Archives for category: more than a little bit of bitching

I’m sitting at the trailhead. I meant to be walking, but as I set off, my right leg buckled at the knee. I didn’t fall; I had my cane in my hand and steadied myself… but for the moment, I don’t trust my legs. Life, too, feels suddenly unsteady and unpredictable. I mean, I guess that makes sense; it is.

My thoughts careen through my consciousness. I didn’t sleep well last night. My Traveling Partner needed care during the night and woke me. I was groggy and stupid and not very helpful. I didn’t understand what was needed. Hell, I barely understood where I was in the first place. When my worthless efforts were abruptly dismissed, I attempted to return to sleep… It was nightmares, pain, and wakefulness from there. Less than ideal for the day ahead, which I took off from work to care for my Traveling Partner as he recovers from surgery. My consciousness is scattered, fragmented, and chaotic. I’m tired and fragile.

… I’m also doing my best…

I remind myself that this is only a moment. Temporary. It will pass, and change is. Nonetheless I feel low, beat down, and sorrowful. I’m tired and triggered, reminded of a time long ago and a very different earlier relationship, from which I am grateful to have escaped alive. This isn’t that, it’s just a challenging time and sometimes it’s hard to do the needful sufficiently well. I feel grateful for so many other things – I focus on the gratitude, the positives, and the kind, gracious and appreciative words my partner has shared over recent months. I breathe, exhale, and relax.

… Some things in life just aren’t about me at all…

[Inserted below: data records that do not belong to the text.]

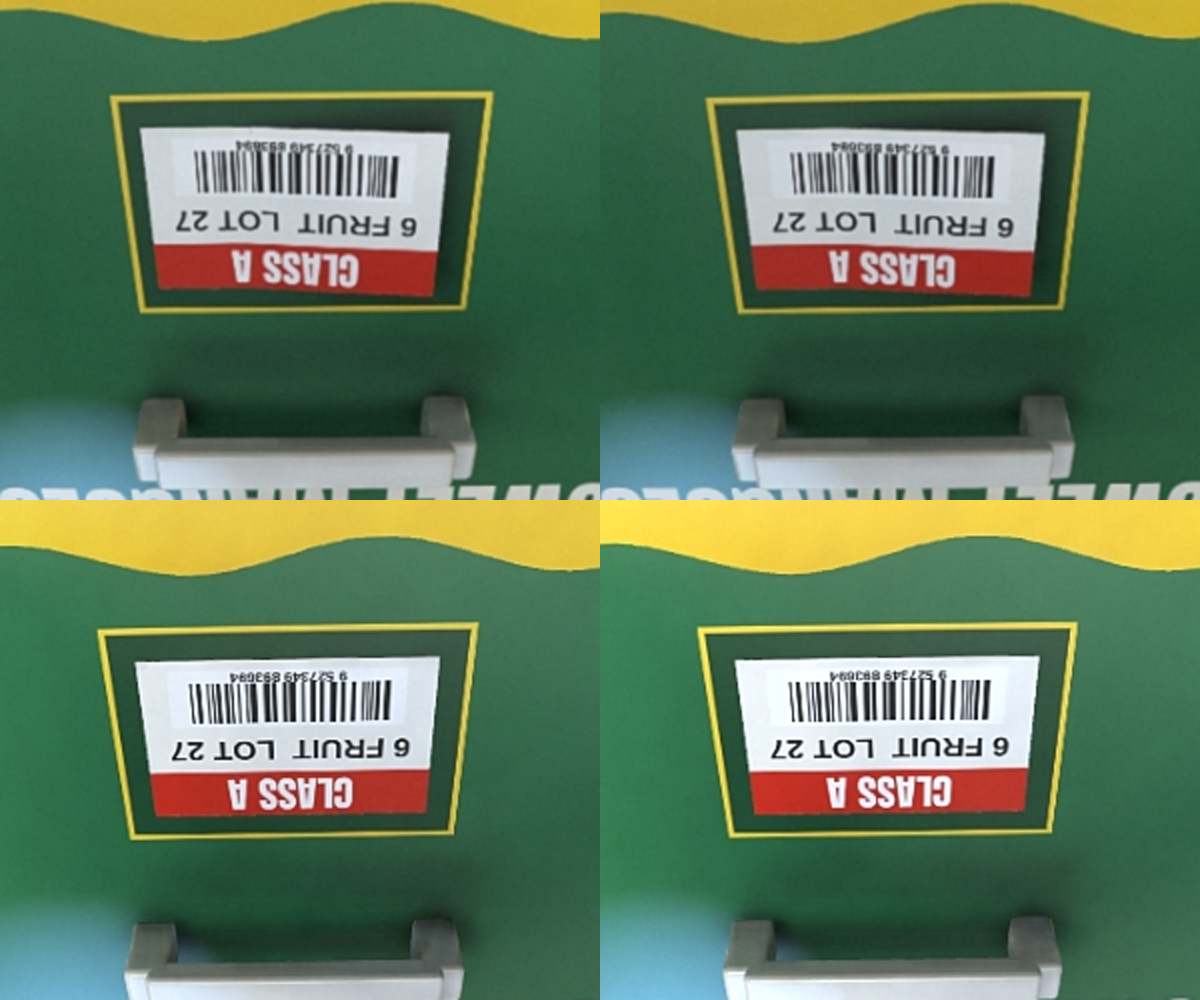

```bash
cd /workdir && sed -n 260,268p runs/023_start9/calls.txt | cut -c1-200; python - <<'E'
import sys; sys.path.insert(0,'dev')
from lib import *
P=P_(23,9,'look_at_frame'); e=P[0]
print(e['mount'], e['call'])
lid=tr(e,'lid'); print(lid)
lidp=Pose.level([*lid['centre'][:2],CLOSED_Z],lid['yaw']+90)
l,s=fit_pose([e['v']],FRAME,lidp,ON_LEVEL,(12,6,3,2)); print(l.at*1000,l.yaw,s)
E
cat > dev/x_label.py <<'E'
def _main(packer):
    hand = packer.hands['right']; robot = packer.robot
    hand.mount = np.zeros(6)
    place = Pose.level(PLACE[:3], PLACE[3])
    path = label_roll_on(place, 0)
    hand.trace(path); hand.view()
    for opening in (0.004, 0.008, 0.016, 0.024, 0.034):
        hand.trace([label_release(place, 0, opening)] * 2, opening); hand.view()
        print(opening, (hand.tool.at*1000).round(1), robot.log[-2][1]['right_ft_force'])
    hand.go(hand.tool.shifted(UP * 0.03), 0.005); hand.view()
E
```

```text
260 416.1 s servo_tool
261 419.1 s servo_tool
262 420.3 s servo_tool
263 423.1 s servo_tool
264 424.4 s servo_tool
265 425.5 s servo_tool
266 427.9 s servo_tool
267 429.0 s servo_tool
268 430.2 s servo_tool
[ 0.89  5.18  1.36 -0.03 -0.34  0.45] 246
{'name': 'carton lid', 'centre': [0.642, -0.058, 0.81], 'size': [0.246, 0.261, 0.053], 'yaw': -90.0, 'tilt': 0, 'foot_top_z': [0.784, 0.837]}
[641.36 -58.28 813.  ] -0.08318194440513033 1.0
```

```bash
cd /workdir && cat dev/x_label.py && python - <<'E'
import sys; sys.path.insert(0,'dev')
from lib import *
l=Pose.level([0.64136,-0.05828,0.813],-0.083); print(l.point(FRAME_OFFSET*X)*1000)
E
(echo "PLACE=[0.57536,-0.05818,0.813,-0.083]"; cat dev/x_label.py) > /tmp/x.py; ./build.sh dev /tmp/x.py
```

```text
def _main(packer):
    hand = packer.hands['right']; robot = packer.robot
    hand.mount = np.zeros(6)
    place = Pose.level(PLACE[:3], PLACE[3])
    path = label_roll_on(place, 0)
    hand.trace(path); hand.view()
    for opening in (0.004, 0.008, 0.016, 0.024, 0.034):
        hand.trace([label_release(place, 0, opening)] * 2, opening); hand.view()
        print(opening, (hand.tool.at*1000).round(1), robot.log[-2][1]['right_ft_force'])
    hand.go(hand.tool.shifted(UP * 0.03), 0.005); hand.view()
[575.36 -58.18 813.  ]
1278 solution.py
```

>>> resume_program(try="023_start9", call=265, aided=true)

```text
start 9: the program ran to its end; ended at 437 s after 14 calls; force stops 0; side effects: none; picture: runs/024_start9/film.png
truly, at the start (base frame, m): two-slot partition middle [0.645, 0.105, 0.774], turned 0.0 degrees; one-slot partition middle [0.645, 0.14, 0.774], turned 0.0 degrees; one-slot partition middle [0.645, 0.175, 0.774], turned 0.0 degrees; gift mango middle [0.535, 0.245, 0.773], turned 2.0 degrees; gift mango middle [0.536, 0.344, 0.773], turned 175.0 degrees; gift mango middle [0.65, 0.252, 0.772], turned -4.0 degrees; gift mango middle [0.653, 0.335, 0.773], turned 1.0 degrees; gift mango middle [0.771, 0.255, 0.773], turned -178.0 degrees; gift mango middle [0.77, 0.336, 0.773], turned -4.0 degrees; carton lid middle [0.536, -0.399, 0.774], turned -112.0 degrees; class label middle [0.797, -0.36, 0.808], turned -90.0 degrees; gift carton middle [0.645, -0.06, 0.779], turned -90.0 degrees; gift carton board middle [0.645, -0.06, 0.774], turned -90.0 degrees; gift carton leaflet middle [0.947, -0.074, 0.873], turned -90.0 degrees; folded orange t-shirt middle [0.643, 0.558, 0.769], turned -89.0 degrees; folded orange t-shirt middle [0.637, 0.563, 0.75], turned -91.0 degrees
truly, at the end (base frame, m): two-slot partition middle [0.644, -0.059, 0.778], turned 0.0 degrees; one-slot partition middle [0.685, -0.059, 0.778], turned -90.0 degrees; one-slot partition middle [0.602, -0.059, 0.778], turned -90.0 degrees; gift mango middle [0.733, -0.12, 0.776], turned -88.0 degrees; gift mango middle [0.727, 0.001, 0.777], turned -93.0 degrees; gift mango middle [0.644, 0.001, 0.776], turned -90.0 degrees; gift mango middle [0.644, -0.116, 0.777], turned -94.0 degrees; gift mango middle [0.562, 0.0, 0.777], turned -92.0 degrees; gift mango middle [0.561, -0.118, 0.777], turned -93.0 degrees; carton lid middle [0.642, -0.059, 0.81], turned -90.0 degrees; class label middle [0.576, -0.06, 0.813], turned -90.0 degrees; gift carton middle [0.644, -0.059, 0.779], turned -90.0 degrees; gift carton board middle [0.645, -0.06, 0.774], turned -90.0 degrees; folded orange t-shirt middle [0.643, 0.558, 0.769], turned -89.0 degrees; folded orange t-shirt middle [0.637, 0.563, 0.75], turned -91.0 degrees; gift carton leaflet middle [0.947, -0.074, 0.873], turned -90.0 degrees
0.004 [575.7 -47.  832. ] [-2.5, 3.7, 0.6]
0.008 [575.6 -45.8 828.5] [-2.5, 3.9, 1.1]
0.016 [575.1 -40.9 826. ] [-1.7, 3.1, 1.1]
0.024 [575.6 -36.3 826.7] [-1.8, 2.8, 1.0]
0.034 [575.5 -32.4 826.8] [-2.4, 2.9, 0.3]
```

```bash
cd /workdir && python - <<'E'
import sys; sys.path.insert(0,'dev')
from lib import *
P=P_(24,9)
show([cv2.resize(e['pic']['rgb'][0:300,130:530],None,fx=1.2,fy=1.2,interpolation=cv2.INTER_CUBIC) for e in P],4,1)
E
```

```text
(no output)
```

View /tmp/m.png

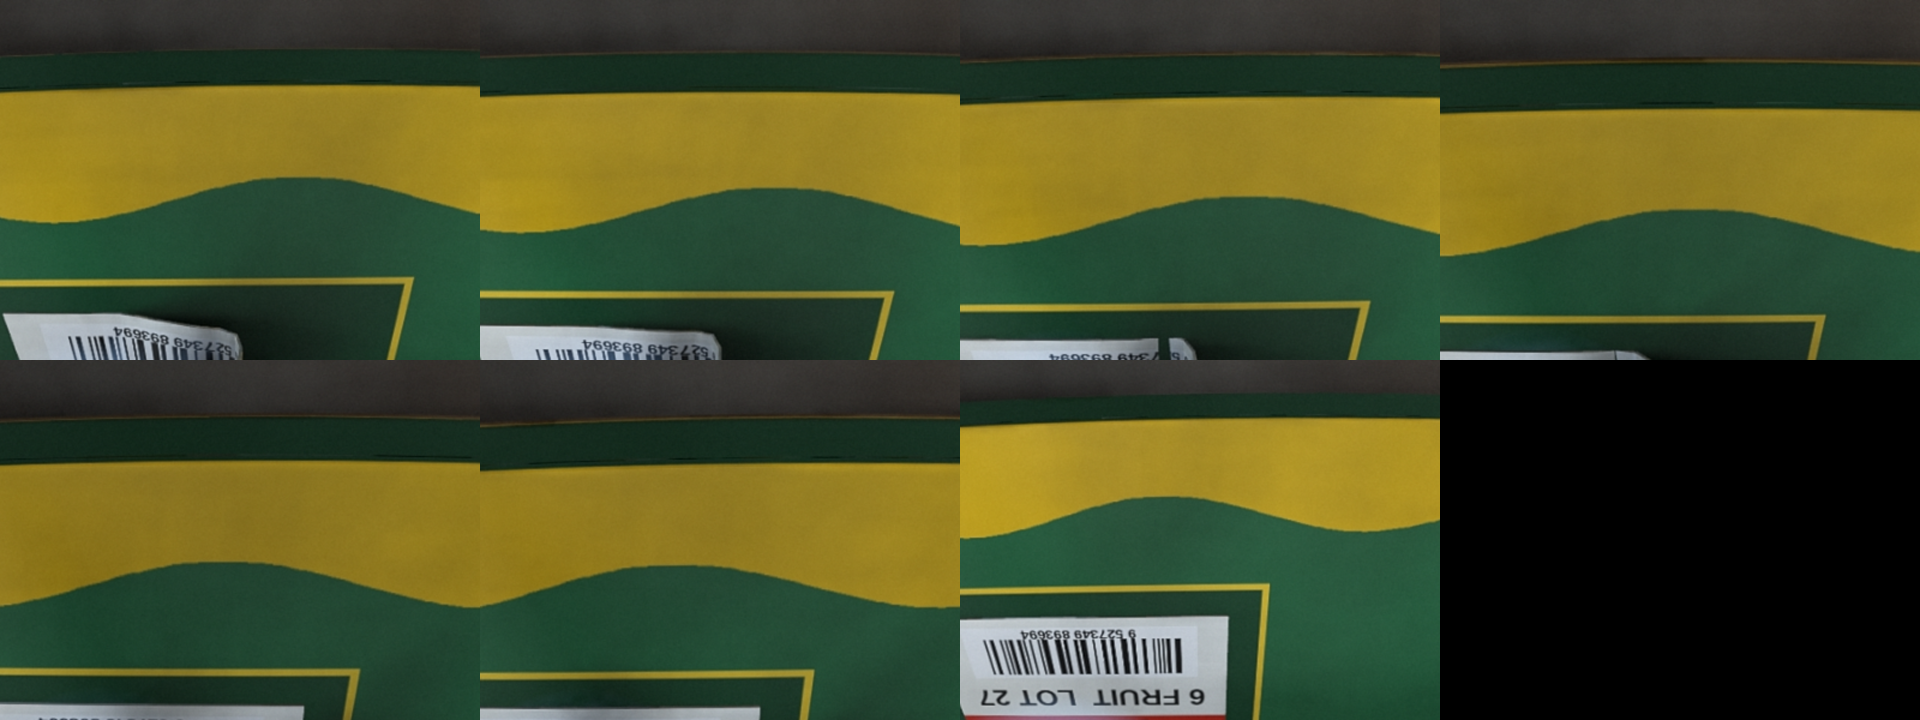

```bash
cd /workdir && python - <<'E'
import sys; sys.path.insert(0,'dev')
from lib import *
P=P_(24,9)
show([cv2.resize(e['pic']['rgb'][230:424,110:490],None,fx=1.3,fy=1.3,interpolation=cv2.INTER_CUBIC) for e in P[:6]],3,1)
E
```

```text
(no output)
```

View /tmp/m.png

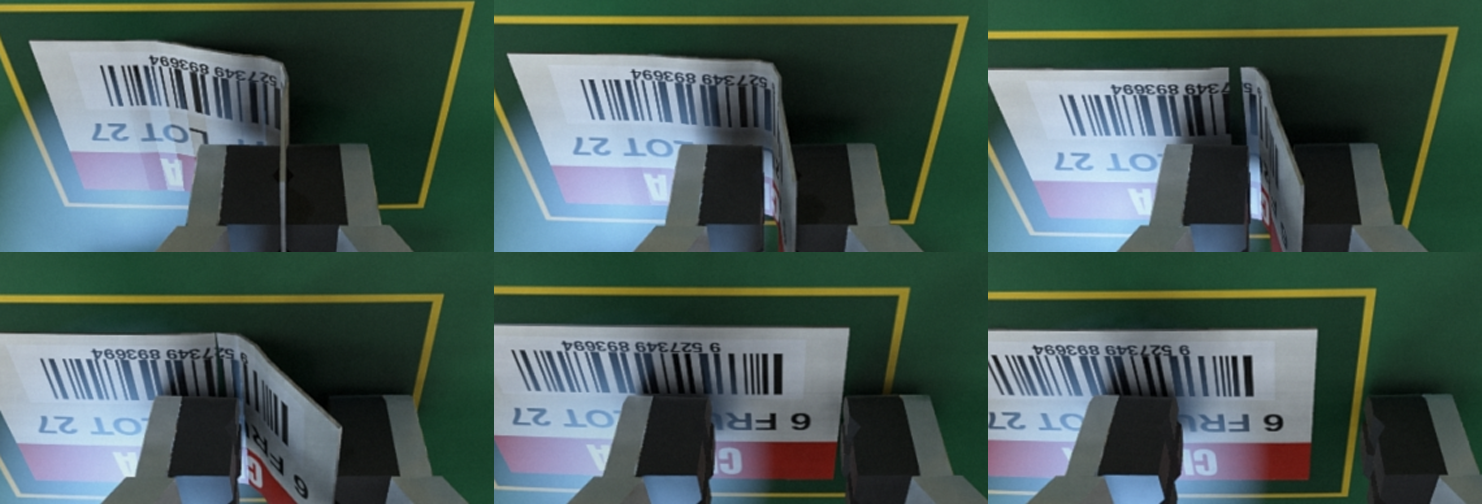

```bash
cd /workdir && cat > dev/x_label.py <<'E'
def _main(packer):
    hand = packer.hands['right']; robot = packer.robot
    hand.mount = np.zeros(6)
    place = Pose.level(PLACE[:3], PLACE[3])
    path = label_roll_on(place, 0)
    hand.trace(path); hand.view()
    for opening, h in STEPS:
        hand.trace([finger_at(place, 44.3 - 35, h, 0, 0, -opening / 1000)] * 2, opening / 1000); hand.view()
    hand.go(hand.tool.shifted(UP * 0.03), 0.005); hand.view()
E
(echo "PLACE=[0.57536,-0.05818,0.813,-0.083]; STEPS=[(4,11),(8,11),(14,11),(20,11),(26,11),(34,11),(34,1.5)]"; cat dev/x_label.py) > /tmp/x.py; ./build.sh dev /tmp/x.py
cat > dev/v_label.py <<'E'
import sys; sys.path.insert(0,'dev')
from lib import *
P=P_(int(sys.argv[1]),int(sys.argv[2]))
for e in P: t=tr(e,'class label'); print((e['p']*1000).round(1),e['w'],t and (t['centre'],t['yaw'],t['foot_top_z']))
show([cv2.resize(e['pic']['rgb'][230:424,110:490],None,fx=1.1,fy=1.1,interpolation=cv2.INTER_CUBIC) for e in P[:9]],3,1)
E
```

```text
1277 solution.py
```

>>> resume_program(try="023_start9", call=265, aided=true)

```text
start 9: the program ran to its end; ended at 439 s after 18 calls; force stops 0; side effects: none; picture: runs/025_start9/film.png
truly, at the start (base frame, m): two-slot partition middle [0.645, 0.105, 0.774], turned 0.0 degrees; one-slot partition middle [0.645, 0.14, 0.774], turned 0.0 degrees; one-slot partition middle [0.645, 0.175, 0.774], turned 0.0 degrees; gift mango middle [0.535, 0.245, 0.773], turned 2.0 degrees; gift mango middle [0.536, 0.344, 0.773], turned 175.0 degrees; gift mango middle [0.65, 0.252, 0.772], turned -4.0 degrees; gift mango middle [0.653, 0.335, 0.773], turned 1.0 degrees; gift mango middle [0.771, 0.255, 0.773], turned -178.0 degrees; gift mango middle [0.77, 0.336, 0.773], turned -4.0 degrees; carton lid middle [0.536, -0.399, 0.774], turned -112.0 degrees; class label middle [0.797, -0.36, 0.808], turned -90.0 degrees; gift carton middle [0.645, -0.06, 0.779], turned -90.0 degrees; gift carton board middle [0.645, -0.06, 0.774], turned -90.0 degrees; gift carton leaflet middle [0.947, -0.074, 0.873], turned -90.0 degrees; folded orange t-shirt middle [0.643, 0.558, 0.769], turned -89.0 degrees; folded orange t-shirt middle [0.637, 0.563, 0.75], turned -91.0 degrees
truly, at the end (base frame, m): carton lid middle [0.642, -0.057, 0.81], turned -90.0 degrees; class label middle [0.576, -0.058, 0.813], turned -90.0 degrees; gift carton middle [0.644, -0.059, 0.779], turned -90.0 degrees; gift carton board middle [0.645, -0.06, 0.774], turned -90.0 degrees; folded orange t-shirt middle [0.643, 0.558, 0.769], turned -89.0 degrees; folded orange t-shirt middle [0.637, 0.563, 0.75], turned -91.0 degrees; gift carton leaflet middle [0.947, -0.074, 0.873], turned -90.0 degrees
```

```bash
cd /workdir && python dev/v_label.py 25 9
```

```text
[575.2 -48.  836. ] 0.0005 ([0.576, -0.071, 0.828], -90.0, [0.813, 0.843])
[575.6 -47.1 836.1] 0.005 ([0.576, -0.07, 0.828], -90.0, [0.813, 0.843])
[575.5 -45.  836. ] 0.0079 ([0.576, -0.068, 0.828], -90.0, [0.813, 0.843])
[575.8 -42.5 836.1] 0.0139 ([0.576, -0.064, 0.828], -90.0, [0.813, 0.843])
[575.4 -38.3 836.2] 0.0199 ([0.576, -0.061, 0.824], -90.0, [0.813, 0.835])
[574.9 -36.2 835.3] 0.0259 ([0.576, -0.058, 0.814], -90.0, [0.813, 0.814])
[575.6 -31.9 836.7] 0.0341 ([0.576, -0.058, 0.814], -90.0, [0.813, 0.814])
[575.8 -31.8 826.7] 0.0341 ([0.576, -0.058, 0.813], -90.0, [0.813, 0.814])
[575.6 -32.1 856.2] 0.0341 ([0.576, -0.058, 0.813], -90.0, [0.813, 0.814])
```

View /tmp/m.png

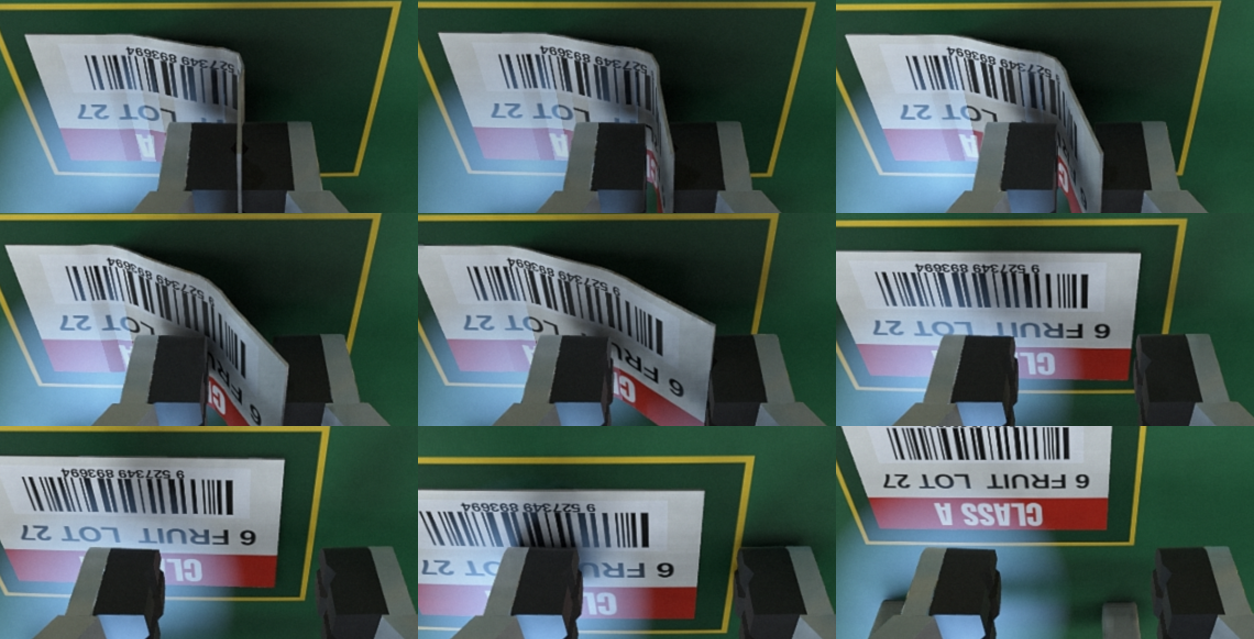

My tinnitus rings loudly in my ears. My head aches. I observe the discomfort and let my mind move on. It doesn’t alleviate my pain to do so, it just prevents me from making my pain my whole world, for a little while, sometimes. My results vary.

I breathe, exhale, and relax. I sit quietly wondering what the future may hold, and where this path leads. I consider and reconsider what I really want in life, and contemplate whether the path ahead of me leads to that outcome at all… There are things I’d like to change. There are things I regret saying or doing (and not saying or not doing). It’s a very human journey.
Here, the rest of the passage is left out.